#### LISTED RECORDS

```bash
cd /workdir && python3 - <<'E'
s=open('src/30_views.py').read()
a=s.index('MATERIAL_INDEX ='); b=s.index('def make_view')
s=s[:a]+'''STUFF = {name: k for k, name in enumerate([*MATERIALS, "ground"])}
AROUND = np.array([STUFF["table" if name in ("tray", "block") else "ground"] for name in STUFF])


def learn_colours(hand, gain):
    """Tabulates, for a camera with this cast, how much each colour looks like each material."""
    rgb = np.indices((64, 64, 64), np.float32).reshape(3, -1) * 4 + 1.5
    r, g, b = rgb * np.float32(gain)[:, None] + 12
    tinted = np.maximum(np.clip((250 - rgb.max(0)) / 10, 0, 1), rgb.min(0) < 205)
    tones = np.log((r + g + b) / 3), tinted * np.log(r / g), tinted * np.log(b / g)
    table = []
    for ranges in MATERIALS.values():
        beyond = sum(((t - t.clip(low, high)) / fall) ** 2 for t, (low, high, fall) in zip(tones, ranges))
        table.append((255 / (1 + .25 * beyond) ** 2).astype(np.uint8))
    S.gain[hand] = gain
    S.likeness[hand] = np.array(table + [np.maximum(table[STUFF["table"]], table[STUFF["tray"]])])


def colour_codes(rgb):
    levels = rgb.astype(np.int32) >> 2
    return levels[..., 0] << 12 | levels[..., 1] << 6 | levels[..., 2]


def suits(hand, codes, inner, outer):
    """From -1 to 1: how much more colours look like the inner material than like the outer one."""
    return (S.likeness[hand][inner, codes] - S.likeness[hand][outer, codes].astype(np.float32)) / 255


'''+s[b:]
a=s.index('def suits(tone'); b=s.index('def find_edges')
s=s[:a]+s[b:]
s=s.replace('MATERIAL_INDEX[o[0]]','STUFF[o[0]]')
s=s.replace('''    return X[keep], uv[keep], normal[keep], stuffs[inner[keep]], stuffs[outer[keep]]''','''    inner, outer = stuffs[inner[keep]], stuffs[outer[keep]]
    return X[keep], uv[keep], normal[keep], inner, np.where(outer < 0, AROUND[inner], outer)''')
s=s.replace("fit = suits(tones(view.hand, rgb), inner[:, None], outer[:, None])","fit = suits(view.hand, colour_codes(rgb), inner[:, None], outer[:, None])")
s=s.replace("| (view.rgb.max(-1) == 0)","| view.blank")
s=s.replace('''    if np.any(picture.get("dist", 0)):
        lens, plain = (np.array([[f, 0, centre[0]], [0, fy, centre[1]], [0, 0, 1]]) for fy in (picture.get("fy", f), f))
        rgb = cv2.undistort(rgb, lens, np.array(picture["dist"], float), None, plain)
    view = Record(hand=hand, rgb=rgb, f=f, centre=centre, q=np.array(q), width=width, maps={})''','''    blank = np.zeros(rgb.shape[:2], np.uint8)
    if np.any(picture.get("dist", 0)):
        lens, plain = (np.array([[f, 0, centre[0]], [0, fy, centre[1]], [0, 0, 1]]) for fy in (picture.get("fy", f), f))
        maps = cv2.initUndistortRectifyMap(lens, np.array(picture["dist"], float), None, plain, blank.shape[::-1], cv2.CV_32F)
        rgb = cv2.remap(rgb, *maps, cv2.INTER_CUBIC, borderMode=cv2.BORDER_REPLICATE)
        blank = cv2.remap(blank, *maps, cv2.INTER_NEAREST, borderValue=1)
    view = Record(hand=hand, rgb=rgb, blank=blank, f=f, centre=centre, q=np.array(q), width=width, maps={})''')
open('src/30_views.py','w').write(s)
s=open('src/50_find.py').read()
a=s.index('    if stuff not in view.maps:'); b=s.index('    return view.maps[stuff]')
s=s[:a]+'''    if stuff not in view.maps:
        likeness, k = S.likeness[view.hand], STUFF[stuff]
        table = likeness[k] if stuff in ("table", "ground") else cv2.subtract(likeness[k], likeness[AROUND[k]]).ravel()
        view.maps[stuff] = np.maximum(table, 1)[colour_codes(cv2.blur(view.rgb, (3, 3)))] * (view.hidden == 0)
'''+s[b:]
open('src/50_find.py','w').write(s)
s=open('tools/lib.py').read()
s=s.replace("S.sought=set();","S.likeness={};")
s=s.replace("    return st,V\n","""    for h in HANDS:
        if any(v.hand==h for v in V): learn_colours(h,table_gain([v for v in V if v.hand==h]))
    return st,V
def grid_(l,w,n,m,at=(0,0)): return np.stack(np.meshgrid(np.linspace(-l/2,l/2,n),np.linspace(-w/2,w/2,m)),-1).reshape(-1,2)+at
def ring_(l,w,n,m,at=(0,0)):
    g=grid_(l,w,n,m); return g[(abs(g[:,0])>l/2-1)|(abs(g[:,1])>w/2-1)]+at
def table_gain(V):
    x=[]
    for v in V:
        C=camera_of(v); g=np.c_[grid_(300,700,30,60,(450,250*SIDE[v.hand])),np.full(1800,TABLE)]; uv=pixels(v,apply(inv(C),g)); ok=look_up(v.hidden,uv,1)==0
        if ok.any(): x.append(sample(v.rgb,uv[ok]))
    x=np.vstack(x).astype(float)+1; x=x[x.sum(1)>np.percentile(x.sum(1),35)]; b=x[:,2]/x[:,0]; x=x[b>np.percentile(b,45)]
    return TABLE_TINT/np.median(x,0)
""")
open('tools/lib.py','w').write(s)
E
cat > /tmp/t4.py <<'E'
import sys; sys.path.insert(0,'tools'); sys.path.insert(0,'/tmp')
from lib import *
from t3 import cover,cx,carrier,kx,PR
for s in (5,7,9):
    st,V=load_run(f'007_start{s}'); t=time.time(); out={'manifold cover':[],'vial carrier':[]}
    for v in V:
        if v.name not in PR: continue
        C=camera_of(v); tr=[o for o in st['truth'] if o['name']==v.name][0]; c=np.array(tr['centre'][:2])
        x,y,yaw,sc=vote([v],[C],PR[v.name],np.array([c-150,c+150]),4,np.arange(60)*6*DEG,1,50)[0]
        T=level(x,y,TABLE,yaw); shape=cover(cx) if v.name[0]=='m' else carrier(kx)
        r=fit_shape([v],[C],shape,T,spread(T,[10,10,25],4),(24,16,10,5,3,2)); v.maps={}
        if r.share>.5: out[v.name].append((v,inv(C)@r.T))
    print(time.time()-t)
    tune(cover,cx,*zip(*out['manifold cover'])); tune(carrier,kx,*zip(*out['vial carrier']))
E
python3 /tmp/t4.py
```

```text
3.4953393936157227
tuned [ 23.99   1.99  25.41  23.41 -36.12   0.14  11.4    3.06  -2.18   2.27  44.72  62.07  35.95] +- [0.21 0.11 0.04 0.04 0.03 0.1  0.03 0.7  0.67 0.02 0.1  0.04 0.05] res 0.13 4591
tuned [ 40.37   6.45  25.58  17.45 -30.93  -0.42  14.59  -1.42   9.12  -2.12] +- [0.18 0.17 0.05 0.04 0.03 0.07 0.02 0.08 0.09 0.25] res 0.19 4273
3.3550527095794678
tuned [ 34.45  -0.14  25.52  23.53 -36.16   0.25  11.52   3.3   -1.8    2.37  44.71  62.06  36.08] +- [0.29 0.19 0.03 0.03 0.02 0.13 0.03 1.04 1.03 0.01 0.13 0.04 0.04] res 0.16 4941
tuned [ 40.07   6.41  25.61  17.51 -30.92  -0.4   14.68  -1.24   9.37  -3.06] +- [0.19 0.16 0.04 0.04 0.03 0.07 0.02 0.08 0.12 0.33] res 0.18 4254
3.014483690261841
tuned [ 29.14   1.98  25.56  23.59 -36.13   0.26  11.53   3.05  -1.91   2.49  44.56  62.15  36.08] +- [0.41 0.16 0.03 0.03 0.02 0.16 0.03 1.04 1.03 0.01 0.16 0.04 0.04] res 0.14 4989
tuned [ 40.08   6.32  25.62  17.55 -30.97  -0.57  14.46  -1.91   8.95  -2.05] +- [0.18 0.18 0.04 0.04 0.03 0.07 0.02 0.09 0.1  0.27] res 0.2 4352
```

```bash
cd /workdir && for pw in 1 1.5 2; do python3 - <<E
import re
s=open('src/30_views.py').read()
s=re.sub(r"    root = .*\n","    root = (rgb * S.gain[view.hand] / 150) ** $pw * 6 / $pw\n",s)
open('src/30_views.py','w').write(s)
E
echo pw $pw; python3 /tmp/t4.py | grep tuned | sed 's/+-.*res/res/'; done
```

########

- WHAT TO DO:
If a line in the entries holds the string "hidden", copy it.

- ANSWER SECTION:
        view.maps[stuff] = np.maximum(table, 1)[colour_codes(cv2.blur(view.rgb, (3, 3)))] * (view.hidden == 0)
        C=camera_of(v); g=np.c_[grid_(300,700,30,60,(450,250*SIDE[v.hand])),np.full(1800,TABLE)]; uv=pixels(v,apply(inv(C),g)); ok=look_up(v.hidden,uv,1)==0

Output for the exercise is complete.